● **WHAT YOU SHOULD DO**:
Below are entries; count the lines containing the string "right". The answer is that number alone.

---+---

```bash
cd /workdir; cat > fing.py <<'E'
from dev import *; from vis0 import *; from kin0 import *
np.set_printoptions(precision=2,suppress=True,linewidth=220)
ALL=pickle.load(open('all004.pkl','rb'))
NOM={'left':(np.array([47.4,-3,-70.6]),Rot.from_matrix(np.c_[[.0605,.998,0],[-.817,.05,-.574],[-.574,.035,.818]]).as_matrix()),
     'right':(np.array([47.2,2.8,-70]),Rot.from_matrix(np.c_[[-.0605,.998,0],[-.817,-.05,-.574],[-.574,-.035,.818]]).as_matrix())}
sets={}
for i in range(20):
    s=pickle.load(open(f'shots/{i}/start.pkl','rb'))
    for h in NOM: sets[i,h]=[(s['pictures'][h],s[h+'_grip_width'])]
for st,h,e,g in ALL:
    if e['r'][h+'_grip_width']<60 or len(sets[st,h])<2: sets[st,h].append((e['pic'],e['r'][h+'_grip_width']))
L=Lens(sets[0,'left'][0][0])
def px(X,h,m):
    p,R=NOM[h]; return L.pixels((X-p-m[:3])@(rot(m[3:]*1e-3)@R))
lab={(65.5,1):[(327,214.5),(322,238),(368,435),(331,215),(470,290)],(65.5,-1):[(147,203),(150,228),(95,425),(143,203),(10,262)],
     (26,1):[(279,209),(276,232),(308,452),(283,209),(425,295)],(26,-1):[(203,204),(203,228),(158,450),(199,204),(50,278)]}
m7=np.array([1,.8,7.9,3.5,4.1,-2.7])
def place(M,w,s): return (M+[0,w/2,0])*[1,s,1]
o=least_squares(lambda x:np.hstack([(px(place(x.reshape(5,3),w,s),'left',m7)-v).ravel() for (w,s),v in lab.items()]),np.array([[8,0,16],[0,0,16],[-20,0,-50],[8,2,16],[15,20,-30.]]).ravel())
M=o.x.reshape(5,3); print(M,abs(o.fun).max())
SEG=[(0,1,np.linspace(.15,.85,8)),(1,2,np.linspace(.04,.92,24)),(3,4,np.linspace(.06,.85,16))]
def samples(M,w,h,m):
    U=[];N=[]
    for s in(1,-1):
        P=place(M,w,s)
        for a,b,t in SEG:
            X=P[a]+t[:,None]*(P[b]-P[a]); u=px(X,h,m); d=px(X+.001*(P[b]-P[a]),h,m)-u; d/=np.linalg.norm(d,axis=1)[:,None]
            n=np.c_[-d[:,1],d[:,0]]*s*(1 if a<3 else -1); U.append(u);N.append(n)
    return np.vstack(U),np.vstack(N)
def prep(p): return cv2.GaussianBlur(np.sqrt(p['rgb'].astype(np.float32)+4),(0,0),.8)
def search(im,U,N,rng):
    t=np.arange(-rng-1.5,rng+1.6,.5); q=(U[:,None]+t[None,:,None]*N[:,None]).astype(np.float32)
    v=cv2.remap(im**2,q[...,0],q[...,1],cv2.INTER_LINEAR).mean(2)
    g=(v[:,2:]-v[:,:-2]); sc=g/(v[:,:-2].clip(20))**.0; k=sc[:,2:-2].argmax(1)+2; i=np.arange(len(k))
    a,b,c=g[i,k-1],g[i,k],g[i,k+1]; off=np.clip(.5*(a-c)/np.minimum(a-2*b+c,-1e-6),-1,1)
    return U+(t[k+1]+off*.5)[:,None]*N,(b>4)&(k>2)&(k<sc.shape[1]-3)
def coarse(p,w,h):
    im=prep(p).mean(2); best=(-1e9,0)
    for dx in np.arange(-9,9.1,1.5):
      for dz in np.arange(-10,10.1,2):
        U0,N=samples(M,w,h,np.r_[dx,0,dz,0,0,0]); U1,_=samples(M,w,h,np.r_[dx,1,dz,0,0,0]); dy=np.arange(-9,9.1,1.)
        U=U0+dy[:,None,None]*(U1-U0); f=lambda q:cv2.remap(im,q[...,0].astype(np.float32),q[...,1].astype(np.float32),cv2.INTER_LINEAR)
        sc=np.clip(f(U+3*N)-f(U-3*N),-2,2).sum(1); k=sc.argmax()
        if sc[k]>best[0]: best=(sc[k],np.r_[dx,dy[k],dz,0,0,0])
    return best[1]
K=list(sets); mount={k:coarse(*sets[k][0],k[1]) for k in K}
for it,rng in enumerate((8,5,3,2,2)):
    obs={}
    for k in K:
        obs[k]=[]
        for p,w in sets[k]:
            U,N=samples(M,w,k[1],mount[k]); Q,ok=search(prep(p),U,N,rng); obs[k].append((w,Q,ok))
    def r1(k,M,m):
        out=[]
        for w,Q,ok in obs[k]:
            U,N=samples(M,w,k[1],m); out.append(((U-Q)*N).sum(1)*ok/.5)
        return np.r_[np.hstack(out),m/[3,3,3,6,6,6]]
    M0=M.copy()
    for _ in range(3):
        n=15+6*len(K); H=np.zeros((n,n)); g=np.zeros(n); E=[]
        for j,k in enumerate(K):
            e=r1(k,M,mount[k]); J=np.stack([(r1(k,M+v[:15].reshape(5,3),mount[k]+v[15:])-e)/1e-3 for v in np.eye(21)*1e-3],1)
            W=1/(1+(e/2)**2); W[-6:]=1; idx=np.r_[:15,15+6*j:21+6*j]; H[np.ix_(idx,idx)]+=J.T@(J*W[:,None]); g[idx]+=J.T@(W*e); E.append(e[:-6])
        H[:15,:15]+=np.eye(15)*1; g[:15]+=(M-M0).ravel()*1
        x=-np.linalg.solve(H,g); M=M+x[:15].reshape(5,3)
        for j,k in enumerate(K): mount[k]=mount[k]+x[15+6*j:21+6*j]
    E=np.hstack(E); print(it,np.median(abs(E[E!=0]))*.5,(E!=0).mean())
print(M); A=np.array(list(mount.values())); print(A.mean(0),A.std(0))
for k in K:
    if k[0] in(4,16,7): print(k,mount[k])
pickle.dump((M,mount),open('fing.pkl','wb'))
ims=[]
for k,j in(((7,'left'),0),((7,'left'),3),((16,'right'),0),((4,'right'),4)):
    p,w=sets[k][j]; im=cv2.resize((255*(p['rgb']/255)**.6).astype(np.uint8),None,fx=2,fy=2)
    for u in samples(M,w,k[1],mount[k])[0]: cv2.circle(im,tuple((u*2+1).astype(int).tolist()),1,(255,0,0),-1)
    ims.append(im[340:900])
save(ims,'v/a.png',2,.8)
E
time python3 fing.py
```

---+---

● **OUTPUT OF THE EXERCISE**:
2